Some researchers say that exercise may be our most powerful antidote for dementia. The Alzheimer’s Association recommends 30 minutes of daily exercise. A study by neurologists at Rush University Medical Center shows that daily activity of all kinds—from formal exercise to activities such as washing dishes, cleaning, and cooking—may reduce the risk of developing Alzheimer’s disease, even in people over age 80. In another study, subjects who walked forty minutes a day for a year regained volume in their hippocampus, reversing brain shrinkage. In a third study, people with mild cognitive impairment who did resistance weight training two times a week over six months showed an increase in their memory and executive function (the ability to multi-task).

If you can, try to avoid the most common risk factors for Alzheimers.
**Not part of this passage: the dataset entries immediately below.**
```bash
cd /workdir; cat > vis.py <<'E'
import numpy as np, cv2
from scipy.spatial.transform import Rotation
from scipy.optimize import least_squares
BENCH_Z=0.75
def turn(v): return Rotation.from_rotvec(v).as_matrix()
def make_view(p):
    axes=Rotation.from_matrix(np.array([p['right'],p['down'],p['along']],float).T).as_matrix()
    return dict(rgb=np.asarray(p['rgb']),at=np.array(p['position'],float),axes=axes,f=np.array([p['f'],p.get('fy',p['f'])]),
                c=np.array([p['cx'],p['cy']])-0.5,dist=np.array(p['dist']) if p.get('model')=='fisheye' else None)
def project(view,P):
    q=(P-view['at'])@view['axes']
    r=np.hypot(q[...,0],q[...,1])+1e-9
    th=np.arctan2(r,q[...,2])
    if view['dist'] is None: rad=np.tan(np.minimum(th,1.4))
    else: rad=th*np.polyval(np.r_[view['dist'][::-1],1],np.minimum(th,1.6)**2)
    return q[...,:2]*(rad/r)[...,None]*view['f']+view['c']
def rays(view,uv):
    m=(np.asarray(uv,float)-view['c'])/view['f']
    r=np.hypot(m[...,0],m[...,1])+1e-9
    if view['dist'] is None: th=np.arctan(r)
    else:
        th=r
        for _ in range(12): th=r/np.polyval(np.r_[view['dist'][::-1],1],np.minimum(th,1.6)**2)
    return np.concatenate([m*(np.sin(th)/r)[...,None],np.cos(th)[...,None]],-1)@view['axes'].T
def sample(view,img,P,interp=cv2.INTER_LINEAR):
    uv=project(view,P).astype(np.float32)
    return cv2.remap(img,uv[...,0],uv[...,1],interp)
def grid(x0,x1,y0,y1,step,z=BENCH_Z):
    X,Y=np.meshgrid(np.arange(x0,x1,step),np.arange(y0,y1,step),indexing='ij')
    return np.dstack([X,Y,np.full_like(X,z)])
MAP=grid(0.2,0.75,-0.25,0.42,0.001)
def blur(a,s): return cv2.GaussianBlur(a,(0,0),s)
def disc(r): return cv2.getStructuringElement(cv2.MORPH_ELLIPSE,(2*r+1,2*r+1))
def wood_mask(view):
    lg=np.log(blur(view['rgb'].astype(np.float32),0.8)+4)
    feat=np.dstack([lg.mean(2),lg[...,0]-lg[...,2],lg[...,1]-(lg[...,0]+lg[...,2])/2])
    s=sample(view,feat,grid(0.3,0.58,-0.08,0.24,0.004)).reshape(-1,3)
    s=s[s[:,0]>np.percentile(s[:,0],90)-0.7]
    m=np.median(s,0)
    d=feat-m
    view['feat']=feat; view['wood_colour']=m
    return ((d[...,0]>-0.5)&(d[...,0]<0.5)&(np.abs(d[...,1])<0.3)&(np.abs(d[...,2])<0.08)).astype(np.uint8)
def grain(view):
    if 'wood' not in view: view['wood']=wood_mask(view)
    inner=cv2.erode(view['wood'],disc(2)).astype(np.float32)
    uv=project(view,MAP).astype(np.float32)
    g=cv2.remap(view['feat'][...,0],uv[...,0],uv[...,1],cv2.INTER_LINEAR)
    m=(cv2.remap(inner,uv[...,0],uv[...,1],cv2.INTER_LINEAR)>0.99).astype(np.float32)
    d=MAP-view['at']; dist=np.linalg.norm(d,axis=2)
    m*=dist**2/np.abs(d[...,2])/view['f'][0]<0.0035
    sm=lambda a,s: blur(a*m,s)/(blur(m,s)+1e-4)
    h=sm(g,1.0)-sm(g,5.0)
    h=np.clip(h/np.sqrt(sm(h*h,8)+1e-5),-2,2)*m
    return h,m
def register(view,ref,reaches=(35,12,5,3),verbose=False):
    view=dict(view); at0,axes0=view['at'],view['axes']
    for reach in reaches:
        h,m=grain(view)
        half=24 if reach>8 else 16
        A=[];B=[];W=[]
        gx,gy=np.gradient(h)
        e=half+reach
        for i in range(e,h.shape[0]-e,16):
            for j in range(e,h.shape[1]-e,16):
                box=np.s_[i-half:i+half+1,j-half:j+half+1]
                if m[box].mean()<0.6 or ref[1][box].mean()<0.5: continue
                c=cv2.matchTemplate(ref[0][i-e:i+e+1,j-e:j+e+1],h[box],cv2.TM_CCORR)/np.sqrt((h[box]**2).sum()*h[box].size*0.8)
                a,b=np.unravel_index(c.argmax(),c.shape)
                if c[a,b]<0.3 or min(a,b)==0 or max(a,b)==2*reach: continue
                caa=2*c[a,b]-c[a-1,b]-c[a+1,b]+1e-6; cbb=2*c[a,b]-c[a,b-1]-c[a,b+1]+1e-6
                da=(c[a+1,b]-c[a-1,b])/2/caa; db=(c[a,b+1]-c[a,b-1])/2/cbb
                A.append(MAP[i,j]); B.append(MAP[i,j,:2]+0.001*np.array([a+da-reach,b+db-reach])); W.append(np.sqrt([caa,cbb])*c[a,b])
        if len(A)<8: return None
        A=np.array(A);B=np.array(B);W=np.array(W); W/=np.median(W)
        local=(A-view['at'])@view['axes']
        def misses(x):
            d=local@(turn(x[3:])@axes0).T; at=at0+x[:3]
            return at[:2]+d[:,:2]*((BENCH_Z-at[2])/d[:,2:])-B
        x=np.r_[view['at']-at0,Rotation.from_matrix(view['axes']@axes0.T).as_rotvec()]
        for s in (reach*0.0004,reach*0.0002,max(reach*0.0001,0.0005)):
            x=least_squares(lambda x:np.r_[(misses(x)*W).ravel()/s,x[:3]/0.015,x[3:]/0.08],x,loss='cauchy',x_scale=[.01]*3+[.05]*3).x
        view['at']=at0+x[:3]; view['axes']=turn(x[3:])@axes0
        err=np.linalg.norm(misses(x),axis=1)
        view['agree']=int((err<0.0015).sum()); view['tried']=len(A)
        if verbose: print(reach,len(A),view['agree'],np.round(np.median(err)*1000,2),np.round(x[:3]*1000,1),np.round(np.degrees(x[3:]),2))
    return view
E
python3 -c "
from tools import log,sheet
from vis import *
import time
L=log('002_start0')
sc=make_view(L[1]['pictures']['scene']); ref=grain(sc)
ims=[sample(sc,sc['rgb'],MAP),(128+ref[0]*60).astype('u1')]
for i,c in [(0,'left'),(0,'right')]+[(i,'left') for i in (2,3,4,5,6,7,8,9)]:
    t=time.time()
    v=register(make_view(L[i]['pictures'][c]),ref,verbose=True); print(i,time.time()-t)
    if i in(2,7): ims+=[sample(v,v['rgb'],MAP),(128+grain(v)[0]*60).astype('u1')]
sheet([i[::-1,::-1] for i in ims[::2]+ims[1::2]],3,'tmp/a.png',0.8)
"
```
In addition to factors you can’t control, such as a family history of Alzheimer’s, these risk factors include serious head trauma; poor cardiovascular health; high blood pressure; stroke; diabetes; high cholesterol; obesity in middle age; and smoking. To that list I’d add two lesser-known risk factors: sleep apnea and high blood sugar levels. Both sleep apnea and pre-diabetes (blood sugar levels that are normal but high) are woefully under-diagnosed, so if you suspect that you have either, please get tested. Both conditions affect the health of your brain.

As far as diet is concerned, there is little agreement on what exactly will help prevent dementia, though doctors say that what is good for the body is good for the brain. And no dietary supplements have been proven to reduce the risk of dementia, though there is anecdotal evidence that coconut oil may be helpful.

Social activity and mental stimulation are crucial. Combining social activity and mental stimulation with regular exercise is more effective than doing only one or the other. Sports, cultural activities, emotional support, and close personal relationships are all key.